Com o advento da internet as pessoas pararam de comprar. Sem o consumidor as lojas especializadas fecharam. Sem as lojas especializadas as gravadoras diminuíram seu fluxo. Com este fluxo menor os preços aumentaram e poucos (heróicos) artistas ainda gravam seus trabalhos.
 
Para adquirir estes trabalhos em CD eu tenho que me cadastrar no site da gravadora, fornecer código de cartão, pagar quase o mesmo preço da obra pelo transporte... enquanto que a internet oferece tudo, de graça.
 
Aí é que entra uma peleia que estamos acompanhando pelo facebook. É válido um artista ter sua obra divulgada e isto lhe trazer promoção pessoal mas não lhe ofertar nada em troca (monetariamente falando)?
 
A verdade é que, por culpa deste processo, nos últimos dez anos (ou mais) pouco tivemos de novidades no campo musical gauchesco.

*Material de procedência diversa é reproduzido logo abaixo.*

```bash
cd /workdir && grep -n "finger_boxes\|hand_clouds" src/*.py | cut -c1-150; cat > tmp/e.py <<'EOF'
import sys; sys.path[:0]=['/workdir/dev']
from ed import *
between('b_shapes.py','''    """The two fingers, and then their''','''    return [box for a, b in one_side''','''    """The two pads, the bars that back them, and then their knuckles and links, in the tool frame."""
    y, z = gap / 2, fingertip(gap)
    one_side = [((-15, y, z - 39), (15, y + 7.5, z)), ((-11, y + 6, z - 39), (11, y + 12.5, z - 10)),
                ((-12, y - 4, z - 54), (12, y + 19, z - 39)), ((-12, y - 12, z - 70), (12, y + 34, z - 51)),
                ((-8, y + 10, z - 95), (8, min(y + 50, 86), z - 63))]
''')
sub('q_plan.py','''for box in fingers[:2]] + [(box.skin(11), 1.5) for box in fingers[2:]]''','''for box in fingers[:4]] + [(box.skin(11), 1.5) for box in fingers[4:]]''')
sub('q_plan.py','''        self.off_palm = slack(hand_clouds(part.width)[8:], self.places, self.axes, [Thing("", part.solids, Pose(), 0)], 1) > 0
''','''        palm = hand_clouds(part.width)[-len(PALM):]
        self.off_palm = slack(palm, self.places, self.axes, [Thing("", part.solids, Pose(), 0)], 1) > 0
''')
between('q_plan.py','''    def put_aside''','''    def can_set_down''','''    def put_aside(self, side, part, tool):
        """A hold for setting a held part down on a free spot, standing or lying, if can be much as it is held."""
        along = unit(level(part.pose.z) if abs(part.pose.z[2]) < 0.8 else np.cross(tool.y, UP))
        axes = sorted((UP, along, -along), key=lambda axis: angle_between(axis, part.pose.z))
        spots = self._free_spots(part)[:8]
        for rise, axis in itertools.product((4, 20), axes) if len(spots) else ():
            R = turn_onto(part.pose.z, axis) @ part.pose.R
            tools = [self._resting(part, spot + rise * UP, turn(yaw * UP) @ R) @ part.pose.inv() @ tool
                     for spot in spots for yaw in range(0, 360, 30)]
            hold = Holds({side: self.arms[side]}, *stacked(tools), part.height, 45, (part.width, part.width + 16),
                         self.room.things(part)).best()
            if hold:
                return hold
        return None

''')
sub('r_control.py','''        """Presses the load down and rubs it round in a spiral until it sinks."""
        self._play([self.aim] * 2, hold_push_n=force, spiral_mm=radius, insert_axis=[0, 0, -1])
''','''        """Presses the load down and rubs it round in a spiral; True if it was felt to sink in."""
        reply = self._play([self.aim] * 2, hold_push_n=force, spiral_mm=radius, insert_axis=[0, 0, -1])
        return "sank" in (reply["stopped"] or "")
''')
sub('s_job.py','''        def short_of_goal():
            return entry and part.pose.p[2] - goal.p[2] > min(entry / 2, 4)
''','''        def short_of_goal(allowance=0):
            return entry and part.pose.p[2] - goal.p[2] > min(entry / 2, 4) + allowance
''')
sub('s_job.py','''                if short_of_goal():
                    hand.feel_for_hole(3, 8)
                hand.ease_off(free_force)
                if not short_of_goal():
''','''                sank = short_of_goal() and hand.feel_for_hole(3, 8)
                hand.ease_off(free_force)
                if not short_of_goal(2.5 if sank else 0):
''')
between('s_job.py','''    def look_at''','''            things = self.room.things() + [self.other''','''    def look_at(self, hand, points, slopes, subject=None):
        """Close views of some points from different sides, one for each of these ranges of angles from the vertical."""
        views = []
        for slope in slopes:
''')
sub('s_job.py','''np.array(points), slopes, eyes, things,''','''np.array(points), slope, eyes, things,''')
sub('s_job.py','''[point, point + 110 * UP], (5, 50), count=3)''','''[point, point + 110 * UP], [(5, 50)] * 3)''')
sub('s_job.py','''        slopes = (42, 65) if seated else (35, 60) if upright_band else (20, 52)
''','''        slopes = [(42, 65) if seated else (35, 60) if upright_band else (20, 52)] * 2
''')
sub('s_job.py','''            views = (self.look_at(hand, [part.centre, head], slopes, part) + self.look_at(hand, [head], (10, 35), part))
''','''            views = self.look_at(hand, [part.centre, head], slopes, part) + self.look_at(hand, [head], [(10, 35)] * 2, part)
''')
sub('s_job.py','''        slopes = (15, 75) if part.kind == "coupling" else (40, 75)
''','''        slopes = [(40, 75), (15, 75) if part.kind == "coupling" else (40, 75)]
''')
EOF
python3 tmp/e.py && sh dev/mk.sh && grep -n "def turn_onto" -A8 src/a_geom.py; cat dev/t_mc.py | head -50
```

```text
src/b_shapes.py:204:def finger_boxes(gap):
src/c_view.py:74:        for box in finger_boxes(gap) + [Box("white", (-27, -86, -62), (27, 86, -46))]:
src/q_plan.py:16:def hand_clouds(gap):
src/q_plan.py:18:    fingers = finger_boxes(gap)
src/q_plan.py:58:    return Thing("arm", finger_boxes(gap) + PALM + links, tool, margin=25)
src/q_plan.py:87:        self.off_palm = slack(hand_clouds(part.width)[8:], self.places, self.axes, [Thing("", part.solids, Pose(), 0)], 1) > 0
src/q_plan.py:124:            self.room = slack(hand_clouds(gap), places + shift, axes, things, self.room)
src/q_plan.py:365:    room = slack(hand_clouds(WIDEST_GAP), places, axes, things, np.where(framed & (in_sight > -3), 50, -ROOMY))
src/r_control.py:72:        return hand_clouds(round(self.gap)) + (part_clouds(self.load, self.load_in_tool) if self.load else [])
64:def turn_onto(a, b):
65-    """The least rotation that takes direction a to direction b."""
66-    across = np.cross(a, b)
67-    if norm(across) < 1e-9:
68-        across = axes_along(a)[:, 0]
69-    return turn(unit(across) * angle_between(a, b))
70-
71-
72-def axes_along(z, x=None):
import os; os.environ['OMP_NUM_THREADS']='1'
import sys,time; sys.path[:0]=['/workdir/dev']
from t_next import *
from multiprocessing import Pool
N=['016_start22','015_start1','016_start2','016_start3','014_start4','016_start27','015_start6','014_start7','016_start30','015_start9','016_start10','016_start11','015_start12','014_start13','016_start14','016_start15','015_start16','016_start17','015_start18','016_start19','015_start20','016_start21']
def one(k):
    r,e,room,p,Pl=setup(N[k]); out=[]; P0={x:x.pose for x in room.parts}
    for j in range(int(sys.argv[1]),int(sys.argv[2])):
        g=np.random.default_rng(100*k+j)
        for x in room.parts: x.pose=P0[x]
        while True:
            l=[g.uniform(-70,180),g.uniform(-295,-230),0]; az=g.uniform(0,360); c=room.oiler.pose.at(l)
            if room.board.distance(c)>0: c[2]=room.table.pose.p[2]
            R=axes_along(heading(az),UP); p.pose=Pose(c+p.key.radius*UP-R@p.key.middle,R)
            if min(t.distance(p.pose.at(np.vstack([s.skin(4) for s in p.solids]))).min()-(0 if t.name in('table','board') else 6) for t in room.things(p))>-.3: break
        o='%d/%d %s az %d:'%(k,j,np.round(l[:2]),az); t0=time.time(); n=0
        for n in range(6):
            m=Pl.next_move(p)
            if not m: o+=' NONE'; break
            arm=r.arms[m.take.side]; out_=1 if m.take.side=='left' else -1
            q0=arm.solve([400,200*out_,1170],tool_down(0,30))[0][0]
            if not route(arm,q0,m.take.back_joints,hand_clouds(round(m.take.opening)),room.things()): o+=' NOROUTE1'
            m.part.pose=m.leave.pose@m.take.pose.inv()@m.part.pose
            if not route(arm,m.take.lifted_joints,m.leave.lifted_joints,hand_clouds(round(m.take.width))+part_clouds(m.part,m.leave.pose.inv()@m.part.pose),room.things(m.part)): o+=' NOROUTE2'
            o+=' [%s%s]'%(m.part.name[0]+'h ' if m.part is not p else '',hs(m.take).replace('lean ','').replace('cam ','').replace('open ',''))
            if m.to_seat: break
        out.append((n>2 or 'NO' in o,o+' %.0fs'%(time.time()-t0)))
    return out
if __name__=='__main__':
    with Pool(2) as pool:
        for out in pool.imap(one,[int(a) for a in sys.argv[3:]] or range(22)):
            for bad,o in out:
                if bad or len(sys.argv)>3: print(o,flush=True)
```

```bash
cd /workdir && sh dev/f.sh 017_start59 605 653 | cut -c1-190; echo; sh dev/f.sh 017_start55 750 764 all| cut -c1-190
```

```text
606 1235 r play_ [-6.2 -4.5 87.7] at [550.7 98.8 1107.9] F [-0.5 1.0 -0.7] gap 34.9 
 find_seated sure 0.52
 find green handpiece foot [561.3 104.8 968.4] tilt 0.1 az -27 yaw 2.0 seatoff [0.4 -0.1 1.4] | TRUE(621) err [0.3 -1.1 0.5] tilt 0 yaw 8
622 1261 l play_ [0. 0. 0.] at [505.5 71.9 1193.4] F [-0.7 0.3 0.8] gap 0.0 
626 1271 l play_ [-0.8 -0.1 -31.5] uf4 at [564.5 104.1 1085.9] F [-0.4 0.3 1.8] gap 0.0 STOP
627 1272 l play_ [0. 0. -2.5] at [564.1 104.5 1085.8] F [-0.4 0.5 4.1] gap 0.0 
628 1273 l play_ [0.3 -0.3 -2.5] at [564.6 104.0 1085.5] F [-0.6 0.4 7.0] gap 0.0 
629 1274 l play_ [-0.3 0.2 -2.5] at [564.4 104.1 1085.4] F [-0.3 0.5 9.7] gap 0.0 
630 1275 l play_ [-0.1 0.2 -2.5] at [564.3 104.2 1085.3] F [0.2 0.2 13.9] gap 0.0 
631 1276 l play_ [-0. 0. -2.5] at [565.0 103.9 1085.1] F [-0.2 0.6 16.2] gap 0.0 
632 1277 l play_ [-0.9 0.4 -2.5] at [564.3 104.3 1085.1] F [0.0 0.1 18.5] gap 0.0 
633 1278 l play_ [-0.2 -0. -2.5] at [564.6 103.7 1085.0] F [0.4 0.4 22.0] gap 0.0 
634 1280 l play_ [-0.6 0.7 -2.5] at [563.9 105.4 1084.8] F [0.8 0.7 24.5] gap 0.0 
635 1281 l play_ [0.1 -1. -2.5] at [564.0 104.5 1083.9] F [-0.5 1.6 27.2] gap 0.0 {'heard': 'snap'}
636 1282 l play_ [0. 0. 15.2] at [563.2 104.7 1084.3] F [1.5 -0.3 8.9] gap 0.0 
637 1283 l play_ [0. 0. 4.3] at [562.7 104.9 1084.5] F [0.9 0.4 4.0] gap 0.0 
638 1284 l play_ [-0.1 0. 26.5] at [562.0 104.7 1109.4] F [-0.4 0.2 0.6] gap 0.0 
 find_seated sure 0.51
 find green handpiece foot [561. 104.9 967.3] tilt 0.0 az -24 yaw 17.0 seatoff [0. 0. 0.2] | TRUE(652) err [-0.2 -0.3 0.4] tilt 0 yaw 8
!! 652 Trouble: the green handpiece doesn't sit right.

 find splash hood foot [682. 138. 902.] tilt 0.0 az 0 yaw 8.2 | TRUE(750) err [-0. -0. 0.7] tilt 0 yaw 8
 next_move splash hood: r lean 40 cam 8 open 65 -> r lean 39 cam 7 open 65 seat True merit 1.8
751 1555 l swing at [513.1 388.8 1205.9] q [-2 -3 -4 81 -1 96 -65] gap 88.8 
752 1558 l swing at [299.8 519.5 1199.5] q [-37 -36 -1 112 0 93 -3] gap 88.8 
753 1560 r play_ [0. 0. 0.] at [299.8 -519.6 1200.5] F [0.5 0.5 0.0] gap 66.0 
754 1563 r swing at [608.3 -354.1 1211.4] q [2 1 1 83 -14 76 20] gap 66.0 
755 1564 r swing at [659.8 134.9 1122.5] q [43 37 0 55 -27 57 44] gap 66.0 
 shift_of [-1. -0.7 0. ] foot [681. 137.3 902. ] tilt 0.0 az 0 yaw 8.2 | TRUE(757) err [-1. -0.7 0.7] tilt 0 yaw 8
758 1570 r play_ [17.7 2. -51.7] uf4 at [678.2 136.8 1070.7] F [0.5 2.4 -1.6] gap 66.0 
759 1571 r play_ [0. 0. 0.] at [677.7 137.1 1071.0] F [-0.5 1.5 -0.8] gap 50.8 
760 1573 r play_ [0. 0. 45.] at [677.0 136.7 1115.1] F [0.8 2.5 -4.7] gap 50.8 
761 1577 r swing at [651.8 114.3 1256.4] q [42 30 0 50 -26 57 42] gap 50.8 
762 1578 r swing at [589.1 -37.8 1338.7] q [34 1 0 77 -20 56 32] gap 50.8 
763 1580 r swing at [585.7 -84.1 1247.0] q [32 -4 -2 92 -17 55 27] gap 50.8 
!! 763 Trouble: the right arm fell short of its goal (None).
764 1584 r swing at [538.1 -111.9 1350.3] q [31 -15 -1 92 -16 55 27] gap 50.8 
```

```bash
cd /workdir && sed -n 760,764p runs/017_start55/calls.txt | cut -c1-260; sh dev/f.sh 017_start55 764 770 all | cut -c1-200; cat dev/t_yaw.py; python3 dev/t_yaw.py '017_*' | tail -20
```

Poucas caras novas, trabalhos minguando, festivais morrendo, conjuntos tocando a troco de portaria.... 
 
Mas, como disse, isto é uma discussão para sentarmos ao redor de um fogo de chão, passando uma cuia de mão em mão e termos uma noção de onde a nossa musicalidade vai chegar.
 
Mas que é preocupante, ah, isto é, pois parece não haver luz no fim do túnel e nem um movimento organizado por parte das pessoas envolvidas. É meio cada um por si!